As more measures were introduced, more listed companies started showing signs of strain. This was the case when the government announced social distancing rules, including advising elderly people to stay inside. Then it was listed companies like Plaza and Main Street Complex that started sliding on the stock exchange.

This was exactly in line with what happened globally, a financial analyst told BusinessToday. “Each and every measure introduced tended to affect companies listed on various exchanges, depending on their core focus,” he said.

“Another notable development was the fact that many companies, including those listed on the Malta Stock Exchange, suspended their decisions to announce or issue dividends, in a bid to assist the company’s cashflow.”

In fact, in Malta, the various banks’ board of directors were the first to recommend a suspension of dividends, followed by many other companies.

“Farsons, which at the onset of the pandemic made it clear that it could take a hit due to a percentage of its business depending on tourists, did not announce dividends this year,” the sources said.

The board of directors of GO plc went as far ta revise its recommendation for a dividend from 14c to 10c.

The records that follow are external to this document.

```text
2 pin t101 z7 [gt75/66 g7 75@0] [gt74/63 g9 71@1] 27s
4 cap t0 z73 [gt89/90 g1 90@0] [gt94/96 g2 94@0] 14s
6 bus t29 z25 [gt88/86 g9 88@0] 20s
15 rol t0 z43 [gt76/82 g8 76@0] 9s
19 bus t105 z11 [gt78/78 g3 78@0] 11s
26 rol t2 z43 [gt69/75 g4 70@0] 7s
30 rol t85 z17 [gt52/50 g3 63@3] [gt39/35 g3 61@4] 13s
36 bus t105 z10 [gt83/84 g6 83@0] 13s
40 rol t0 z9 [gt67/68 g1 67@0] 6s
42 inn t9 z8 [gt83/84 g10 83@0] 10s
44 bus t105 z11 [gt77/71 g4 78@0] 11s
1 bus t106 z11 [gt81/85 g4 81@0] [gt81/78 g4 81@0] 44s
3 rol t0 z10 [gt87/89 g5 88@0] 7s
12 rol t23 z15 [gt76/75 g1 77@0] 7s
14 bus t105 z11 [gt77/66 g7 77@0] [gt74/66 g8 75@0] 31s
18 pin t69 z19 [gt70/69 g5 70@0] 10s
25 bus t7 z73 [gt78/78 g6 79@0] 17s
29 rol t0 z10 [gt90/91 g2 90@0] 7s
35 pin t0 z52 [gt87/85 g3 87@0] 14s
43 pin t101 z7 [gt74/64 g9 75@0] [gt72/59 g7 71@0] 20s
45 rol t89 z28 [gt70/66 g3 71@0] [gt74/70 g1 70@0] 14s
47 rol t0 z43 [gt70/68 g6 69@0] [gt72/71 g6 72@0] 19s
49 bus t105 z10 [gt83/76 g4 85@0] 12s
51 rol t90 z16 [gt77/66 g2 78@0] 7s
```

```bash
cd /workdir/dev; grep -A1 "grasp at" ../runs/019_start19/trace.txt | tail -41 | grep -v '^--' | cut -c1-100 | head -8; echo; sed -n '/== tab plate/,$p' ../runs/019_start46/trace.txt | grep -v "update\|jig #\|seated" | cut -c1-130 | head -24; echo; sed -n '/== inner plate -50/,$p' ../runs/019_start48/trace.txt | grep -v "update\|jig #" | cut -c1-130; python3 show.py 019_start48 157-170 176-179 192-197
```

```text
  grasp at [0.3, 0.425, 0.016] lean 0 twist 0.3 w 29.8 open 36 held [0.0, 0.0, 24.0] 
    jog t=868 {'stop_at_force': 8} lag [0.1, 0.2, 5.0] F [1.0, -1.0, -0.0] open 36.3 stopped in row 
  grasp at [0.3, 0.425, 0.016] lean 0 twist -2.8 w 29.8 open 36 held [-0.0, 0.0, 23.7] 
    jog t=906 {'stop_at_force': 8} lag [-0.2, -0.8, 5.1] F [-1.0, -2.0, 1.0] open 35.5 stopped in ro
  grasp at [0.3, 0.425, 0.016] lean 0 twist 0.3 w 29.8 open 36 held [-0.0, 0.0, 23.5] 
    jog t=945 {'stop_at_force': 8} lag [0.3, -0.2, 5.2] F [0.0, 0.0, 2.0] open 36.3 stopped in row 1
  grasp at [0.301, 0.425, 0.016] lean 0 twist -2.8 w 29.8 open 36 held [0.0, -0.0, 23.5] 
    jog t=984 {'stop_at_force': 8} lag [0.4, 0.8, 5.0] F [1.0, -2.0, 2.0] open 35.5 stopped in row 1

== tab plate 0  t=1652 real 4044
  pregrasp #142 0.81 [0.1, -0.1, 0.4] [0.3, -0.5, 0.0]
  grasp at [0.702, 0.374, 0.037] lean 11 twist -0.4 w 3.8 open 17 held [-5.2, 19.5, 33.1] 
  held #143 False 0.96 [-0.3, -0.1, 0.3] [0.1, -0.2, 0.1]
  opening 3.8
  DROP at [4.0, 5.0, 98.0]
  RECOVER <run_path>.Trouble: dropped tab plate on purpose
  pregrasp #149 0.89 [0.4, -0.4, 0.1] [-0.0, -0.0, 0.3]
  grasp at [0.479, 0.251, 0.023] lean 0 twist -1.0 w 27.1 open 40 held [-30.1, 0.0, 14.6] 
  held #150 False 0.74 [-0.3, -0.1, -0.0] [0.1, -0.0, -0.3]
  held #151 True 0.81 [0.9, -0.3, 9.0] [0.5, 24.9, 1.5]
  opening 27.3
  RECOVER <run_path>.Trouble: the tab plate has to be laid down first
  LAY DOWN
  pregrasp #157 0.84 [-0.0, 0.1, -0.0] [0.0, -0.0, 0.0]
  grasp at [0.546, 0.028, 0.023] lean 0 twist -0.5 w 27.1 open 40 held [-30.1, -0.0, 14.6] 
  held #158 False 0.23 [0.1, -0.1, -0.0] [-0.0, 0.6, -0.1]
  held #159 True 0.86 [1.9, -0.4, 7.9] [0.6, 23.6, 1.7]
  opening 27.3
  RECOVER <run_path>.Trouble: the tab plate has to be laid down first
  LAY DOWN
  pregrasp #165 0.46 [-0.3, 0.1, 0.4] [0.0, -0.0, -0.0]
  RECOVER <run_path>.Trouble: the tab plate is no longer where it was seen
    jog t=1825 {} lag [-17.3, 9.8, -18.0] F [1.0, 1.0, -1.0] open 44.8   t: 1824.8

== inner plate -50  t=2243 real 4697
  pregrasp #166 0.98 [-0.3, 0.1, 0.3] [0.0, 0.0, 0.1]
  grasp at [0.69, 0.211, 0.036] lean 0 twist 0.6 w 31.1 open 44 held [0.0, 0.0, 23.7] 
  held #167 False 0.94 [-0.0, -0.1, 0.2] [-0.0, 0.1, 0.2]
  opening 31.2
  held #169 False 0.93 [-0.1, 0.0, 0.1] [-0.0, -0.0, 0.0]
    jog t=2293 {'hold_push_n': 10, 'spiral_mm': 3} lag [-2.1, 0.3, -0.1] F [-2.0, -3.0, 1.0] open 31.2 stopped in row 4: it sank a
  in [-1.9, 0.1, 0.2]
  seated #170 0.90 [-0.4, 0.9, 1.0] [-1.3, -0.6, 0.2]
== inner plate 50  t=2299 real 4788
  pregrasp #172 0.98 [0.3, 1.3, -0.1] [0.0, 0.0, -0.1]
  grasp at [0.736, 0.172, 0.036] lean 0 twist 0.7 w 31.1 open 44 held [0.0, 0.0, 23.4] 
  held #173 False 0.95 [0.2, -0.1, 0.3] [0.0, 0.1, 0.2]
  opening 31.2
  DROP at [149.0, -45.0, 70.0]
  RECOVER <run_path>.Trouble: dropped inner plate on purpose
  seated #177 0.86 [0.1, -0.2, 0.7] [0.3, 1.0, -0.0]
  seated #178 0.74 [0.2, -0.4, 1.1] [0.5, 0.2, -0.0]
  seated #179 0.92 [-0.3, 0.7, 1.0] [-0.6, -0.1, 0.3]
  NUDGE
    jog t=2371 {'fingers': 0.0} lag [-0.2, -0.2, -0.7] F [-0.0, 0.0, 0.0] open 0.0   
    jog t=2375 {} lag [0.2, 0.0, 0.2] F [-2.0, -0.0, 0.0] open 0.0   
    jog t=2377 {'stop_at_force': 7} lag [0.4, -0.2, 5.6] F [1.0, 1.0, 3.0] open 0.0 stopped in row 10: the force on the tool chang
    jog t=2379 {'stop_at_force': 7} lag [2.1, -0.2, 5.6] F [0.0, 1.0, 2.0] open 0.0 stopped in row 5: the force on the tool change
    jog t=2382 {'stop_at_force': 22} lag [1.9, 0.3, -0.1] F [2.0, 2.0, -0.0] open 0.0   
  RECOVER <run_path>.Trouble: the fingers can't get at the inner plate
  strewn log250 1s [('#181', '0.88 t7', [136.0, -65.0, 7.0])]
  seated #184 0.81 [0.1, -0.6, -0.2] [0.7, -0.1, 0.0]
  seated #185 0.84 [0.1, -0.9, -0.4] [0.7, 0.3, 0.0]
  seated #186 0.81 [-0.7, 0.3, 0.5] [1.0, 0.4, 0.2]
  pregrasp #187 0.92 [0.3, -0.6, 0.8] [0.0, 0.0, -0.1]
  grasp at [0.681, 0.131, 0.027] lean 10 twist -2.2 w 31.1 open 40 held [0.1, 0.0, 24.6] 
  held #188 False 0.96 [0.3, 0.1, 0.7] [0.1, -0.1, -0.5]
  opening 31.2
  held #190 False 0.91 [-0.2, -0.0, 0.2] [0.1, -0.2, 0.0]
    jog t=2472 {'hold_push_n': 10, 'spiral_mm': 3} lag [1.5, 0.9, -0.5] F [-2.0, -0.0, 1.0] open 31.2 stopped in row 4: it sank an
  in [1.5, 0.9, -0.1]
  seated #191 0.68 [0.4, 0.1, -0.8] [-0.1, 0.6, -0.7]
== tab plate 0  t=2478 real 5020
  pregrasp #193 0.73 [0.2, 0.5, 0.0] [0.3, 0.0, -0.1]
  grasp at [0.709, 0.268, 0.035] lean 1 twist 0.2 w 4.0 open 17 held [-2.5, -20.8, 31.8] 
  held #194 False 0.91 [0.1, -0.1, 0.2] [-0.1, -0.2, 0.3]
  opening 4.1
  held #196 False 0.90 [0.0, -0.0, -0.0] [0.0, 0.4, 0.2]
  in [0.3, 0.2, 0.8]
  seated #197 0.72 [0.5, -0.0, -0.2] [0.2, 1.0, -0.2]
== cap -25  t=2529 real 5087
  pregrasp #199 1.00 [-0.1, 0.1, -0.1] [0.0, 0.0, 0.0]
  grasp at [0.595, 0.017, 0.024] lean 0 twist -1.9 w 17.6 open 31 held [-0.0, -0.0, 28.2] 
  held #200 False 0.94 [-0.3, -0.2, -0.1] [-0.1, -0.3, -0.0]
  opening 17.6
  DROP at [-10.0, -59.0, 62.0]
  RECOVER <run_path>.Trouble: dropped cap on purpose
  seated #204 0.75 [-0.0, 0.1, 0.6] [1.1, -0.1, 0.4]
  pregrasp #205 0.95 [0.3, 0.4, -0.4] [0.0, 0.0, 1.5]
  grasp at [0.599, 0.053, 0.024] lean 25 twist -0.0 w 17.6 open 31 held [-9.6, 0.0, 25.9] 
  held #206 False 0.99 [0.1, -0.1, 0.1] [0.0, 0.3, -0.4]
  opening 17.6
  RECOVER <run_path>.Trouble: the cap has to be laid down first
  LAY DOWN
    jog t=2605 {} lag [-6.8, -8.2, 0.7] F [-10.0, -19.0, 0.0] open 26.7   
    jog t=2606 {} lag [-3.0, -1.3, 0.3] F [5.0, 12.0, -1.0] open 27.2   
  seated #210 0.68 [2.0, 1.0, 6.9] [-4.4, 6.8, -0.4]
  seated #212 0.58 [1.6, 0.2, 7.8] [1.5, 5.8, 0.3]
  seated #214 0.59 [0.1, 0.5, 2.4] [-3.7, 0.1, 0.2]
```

GO CEO Nikhil Patil told BusinessToday that various measures were implemented to ensure that GO continued to provide the best possible service to its customers during the COVID-19 pandemic while safeguarding its employees, shareholders, and the long-term stability of the business.

“In the light of a continued positive financial performance throughout the crisis coupled with the recently announced lifting of travel restrictions, the Board of Directors considers a dividend payment of €0.10 to be a prudent and equitable way forward which will enable GO to continue sustaining strategic investment in its network and connectivity during the pandemic, while delivering a solid return on investment for our shareholders,” he said.

“The proposed €0.10 final dividend together with the special interim dividend of €0.41 paid in 2019 from the partial sale of GO’s shareholding in BMITT result in a total dividend return for year 2019 of €0.51.”

Bonds leading recovery

Sources said that one of the most meaningful measures introduced by the government was the decision to underwrite bonds that were due to mature this year.

“The government offered assistance to those companies with a reduced cashflow and who had bonds coming up for maturity,” the sources said.

“The government also promised to underwrite any mature bonds that remained unsold.”

The measures seemed to bouy the bonds market.

GO plc announced that CableNet, its Cypriot subsidiary, would be issuing bonds in Malta to be used by the company in Cyprus.

Shoreline too announced recently it would be issuing bonds valued at €40 million and maturing in 15 and 25 years.

And as lockdown and distancing measures started to be eased, industries started to recover and this started to show on the stock exchange.

“In the past three weeks, however, activity on the Malta Stock Exchange has fallen considerably, particularly with regards to shares,” the sources said.

This is probably due to the fact that many possible investors are awaiting the publication of companies’ financial results for 2019.

These reports are usually published in April, but at the onset of the pandemic, financial authorities announced the deadline for the publication of financial results would be extended from the end of April to the end of June.

Once a company published its financial results, stockbrokers are obliged by law to issue financial analysis summary with their forecast for the company’s outlook for the following year.

“But with the fluidity of the COVID-19 pandemic, with no clear end in sight, investors might be thinking that these financial analysis summaries could very well turn out to be useless.”